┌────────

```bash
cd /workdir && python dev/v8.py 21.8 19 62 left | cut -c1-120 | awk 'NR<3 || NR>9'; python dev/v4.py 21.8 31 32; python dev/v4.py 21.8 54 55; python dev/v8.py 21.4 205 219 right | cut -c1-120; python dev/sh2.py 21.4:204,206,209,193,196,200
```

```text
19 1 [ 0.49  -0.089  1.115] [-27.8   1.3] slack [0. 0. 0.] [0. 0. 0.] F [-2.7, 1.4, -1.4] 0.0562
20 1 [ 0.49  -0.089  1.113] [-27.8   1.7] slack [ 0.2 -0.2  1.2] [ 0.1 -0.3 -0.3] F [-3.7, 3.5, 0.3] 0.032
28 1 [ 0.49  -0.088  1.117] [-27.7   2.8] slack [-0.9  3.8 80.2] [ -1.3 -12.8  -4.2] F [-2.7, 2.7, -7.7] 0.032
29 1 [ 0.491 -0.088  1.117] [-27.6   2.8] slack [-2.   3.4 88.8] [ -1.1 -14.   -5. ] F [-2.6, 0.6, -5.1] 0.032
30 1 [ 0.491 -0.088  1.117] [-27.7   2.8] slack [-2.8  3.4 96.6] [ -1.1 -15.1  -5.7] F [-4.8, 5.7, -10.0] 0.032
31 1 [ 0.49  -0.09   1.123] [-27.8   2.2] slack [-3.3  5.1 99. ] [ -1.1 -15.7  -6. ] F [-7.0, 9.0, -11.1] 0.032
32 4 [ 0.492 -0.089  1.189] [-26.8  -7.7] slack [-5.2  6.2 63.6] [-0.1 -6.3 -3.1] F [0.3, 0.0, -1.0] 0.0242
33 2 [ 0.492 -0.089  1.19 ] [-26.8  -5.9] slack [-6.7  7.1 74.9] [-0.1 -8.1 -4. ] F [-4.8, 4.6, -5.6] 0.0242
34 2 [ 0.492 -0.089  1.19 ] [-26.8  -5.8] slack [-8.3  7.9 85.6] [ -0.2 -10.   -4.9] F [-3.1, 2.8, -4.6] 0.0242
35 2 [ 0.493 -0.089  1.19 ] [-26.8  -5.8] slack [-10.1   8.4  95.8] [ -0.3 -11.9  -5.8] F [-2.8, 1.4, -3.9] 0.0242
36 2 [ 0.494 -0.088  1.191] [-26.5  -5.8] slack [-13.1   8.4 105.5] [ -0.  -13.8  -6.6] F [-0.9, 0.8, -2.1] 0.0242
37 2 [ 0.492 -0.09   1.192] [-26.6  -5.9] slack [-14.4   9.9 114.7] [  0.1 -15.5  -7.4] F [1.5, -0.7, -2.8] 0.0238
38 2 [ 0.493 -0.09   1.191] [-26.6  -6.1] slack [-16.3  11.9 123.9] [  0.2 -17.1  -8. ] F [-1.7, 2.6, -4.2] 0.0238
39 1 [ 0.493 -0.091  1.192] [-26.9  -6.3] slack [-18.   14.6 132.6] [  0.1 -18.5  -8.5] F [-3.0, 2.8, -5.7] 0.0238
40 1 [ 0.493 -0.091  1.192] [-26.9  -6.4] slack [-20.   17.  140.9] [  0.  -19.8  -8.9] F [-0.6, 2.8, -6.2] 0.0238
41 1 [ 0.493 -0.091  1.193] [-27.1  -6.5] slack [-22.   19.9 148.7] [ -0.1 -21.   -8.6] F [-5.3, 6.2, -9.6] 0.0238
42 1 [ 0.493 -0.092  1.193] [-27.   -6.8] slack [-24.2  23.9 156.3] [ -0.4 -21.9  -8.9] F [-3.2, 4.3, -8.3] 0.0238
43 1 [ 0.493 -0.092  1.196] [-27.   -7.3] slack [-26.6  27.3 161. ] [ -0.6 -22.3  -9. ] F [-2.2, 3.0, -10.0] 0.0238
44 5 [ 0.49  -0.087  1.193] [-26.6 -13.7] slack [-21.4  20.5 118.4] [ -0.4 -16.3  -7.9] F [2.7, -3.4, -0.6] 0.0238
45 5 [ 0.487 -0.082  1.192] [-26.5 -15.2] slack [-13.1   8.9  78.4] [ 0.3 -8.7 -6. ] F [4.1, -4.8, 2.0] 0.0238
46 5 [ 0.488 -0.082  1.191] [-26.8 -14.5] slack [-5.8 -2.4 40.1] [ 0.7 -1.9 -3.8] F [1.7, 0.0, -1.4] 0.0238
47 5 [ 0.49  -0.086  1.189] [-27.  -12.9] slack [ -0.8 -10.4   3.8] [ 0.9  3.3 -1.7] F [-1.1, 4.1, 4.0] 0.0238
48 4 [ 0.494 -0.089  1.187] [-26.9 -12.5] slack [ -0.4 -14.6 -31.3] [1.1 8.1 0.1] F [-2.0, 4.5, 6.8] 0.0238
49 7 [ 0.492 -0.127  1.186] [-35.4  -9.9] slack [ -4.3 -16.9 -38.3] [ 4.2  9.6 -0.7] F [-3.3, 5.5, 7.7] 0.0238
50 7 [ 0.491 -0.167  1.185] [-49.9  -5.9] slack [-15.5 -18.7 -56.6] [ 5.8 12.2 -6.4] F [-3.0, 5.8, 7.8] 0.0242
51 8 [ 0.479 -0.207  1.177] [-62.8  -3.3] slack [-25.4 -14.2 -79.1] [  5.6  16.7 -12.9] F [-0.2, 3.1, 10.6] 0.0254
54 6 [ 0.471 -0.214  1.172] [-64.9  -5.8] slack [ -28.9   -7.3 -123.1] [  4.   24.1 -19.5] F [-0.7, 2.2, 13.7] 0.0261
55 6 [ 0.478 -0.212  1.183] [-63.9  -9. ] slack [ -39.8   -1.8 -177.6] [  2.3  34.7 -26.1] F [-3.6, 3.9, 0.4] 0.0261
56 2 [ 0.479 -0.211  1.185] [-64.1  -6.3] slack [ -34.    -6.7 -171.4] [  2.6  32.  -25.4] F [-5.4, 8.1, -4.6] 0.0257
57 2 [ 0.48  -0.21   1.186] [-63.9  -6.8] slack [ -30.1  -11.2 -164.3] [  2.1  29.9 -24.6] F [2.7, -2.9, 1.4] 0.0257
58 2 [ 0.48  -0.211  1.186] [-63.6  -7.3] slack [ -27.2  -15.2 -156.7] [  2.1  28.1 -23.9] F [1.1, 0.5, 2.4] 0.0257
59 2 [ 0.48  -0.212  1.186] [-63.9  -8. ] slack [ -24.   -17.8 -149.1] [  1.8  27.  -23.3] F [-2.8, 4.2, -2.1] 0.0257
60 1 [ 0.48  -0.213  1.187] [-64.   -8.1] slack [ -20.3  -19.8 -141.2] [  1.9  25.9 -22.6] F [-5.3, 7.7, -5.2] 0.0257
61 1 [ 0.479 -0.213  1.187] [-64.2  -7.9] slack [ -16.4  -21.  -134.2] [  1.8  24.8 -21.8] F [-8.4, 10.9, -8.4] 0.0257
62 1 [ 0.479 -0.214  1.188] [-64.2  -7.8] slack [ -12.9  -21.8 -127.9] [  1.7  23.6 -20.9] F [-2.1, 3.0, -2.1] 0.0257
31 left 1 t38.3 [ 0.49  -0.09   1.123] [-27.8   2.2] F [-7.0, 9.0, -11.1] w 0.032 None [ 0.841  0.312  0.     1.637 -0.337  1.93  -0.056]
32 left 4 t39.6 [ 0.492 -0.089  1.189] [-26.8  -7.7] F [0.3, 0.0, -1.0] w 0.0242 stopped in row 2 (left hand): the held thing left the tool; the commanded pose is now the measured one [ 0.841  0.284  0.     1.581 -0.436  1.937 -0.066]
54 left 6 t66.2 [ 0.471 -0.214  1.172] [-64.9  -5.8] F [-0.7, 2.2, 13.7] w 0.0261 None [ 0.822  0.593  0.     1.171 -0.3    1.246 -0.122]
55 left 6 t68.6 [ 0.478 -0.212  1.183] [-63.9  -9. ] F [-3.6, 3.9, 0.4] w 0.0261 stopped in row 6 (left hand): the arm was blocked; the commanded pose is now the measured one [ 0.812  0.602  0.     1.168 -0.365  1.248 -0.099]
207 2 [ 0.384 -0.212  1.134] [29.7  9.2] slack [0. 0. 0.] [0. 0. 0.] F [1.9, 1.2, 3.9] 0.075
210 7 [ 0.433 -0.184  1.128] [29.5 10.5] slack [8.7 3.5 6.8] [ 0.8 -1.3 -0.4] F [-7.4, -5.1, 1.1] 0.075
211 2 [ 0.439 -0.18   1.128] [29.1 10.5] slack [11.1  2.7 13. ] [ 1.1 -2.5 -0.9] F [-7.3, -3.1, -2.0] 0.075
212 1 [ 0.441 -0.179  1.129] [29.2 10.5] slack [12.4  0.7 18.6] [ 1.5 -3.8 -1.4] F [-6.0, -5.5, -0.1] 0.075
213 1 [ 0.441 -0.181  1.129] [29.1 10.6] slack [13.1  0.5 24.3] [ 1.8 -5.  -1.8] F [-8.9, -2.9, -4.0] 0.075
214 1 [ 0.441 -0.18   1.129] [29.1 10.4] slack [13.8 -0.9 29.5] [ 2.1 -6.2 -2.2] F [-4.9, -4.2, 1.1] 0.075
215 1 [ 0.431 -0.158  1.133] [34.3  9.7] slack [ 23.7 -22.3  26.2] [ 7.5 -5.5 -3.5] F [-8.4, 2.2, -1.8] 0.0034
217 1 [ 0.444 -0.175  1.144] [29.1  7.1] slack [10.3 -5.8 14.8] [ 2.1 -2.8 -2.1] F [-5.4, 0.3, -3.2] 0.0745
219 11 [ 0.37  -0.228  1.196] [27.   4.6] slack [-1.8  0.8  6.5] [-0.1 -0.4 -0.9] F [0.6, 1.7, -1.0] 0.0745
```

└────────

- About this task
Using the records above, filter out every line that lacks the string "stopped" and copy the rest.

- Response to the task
32 left 4 t39.6 [ 0.492 -0.089  1.189] [-26.8  -7.7] F [0.3, 0.0, -1.0] w 0.0242 stopped in row 2 (left hand): the held thing left the tool; the commanded pose is now the measured one [ 0.841  0.284  0.     1.581 -0.436  1.937 -0.066]
55 left 6 t68.6 [ 0.478 -0.212  1.183] [-63.9  -9. ] F [-3.6, 3.9, 0.4] w 0.0261 stopped in row 6 (left hand): the arm was blocked; the commanded pose is now the measured one [ 0.812  0.602  0.     1.168 -0.365  1.248 -0.099]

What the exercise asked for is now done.